Con la fama también llegaron los titulares machistas, que pusieron el foco en esta atractiva joven, rubia y de largas piernas. “Algunos insinuaban que el resultado de mis meses de estudio se debía a la longitud de mis piernas. Era una estupidez, pero yo me aproveché de ello”, cuenta Goodall en el documental.

Gracias a que su foto apareció en todos los rotativos ingleses, el estudio recibió la financiación de la National Geographic Society. Con una sola condición: a partir de ese momento, cada paso que diese iba a ser grabado e inmortalizado por el fotógrafo Hugo Van Lawik, colaborador de la organización. 

“Al principio no me gustó la idea. Me había costado mucho tiempo que los chimps se acostumbrasen a mí. Ahora tendrían que hacerlo también a un hombre cargado con un aparato enorme”, confiesa con una mirada pícara. La realidad posterior fue muy distinta. Jane y Hugo encajaron tan bien que, cuando hubo acabado su trabajo, él no dudó en confesarle su amor por un telegrama y pedirle matrimonio. 

Su mayor decepción

Aunque gran parte del documental Jane se dedica a la conexión natural entre ella y su primer marido, y en cómo se apañaron para criar a un hijo en plena selva, lo más importante es la relación que surgió con su segunda familia: la de los chimpancés.

Desde el primer momento, debido a su falta de rigor científico y a su amor extremo por esta especie, la etóloga (estudió la carrera después de su primer viaje a Gombe) le puso nombre a cada uno de los ejemplares de su estudio. Su debilidad eran Barba Gris, el macho alfa de la comunidad, y Flo, la hembra más poderosa.

Esta referencia fue clave para introducirse entre ellos y descubrir que son animales extremadamente sociales, que dedican gran parte del día a acicalarse, que forman bandas organizadas para robar o atacar, y que tienen una dependencia maternal muy similar a la de los humanos. De hecho, una de las historias más duras de la cinta la protagoniza Flint, un chimpancé adolescente demasiado apegado a Flo. 

“Esa personificación no fue bien recibida en Cambridge, donde la atribución de emociones e individualidad a los animales no humanos no se consideraba etología, sino antropomorfismo”, explican en National Geographic.
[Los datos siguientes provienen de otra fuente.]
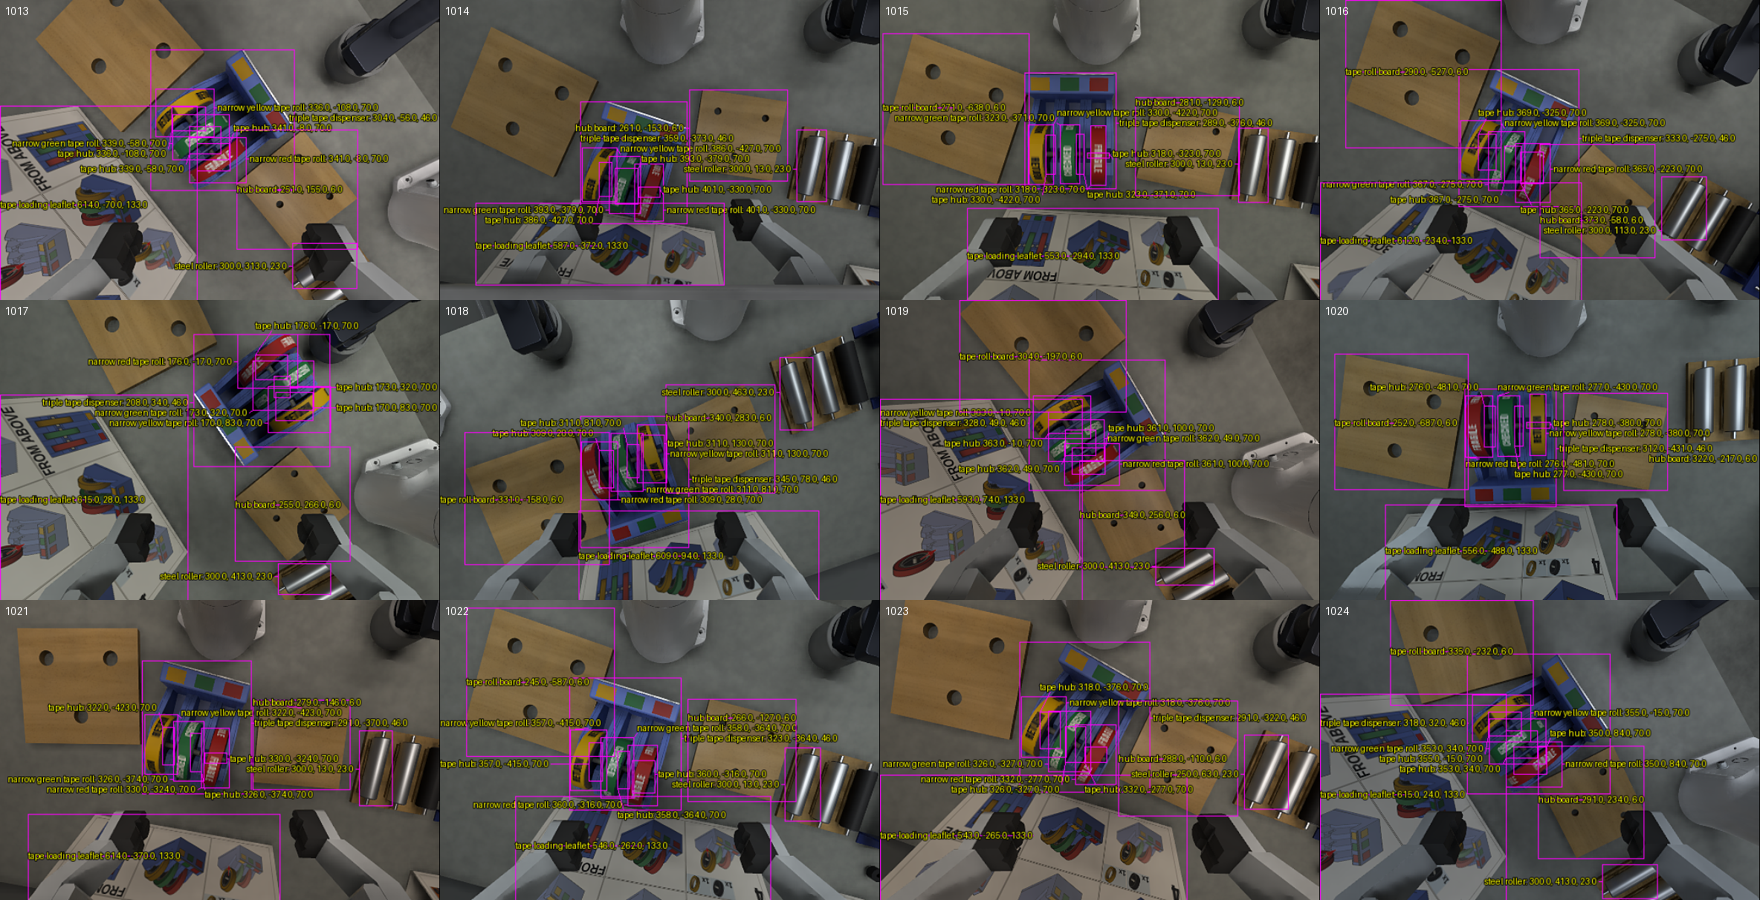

Pero Goodall, de nuevo, desafió los preceptos y convirtió su técnica en una escuela y su campamento en el Centro de Investigación del Río Gombe (GSRC por sus siglas en inglés).

Pero no todos los descubrimientos de esta época estuvieron marcados por la paz y la prosperidad entre la comunidad simiesca de Gombe y los humanos. Tras la guerra de los Cuatro Años, un periodo violento y oscuro para Jane Goodall, ella también tuvo que replantearse algunas de sus teorías.

“Cuando llegué, pensaba que los chimpancés eran más amables que nosotros. Pero el tiempo me ha demostrado lo contrario. Pueden ser igual de horribles”, escribió Jane en uno de sus libros. La científica observó que las luchas entre los machos alfa se saldaban con violencia física y una mezcla de maniobras políticas, y que las hembras podían llegar a matar a los bebés de la comunidad rival.

Nada de esto le hizo perder su pasión por esta especie y parte de su familia. Al revés, le hizo consciente de que los avances cognitivos del ser humano debían ponerse al servicio del resto de habitantes del planeta y no al contrario, como está ocurriendo. Desde entonces, la figura de Jane Goodall se asocia al activismo medioambiental, que ejerce predicando su ejemplo por cada rincón del mundo.

Acompañada siempre de su mono de peluche, con una mirada acuosa y una sonrisa amable, nos recuerda lo destructivos, peligrosos e irracionales que somos, y el legado lamentable que estamos creando para las generaciones venideras.